10/22/2014

Unethical Marketing Techniques

The following is an excerpt from a recent Huffington Post article:

Ever wonder why your iPhone seems to slow down after a few years? Why the once-amazing device gets cranky and struggles to perform basic tasks or load apps?

The answer lies in Apple's software, and it's a key part of the company's strategy to keep millions of people buying new iPhones.

Apple releases a new mobile operating system every year, and that keeps a powerful cycle in motion. Each fall for the last few years, people have rushed to download the latest and greatest version of iOS, which is designed for -- and, as a result, works best on -- the newest hardware that is also released around the same time.
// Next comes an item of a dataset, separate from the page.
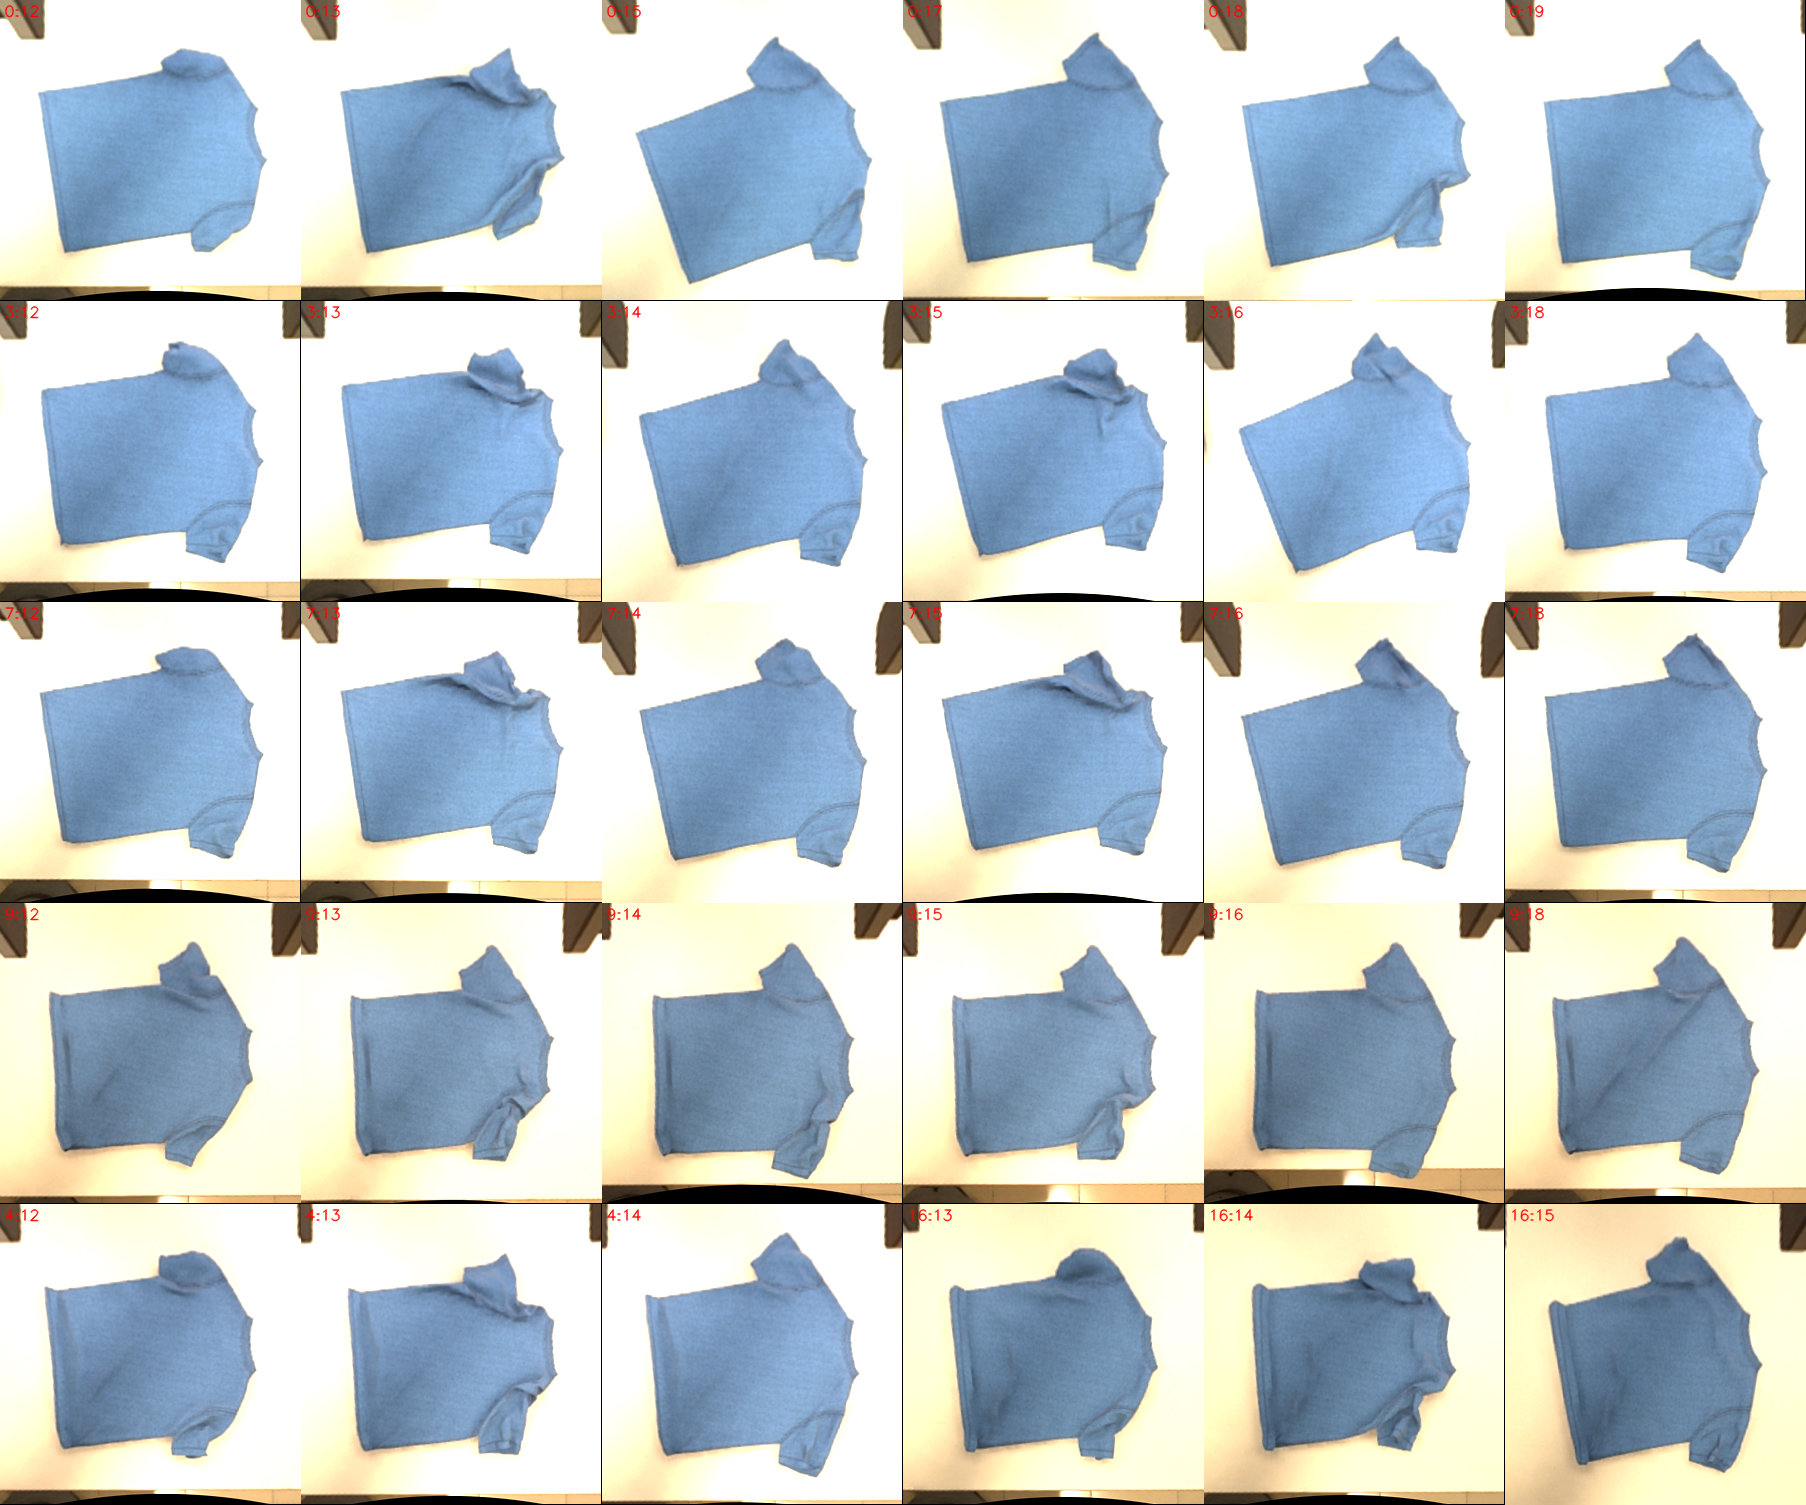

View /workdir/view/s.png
In the months leading up to the release, many app developers furiously update their apps for the latest operating system.

But, this is not a new phenomenon that we are experiencing but a marketing strategy that has worked over and over again for years.

Microsoft follows the same strategy with their Windows OS and do the manufacturers of computers like Dell who have to develop larger and harder HDD’s in order to keep up with the latest and greatest programs taking up more and more space.

But again, nothing new.

In 1980, I was in Business Grad School and we were informed by our Marketing instructors that it would be our jobs in the future to convince people to buy our products knowing they did not need them nor could they afford them.  We were also told about a strategy called, “built in obsolescence.”

This engineering concept simply stated means teach your engineers to design products and have them build so that they will need to be replaced in 3-5 years because they no longer function correctly.

But this concept has underlying ethical issues, so the change took place to build better and better products that needed to be replaced but not because they were worn out but because they needed to be upgraded in order to function better than they did before.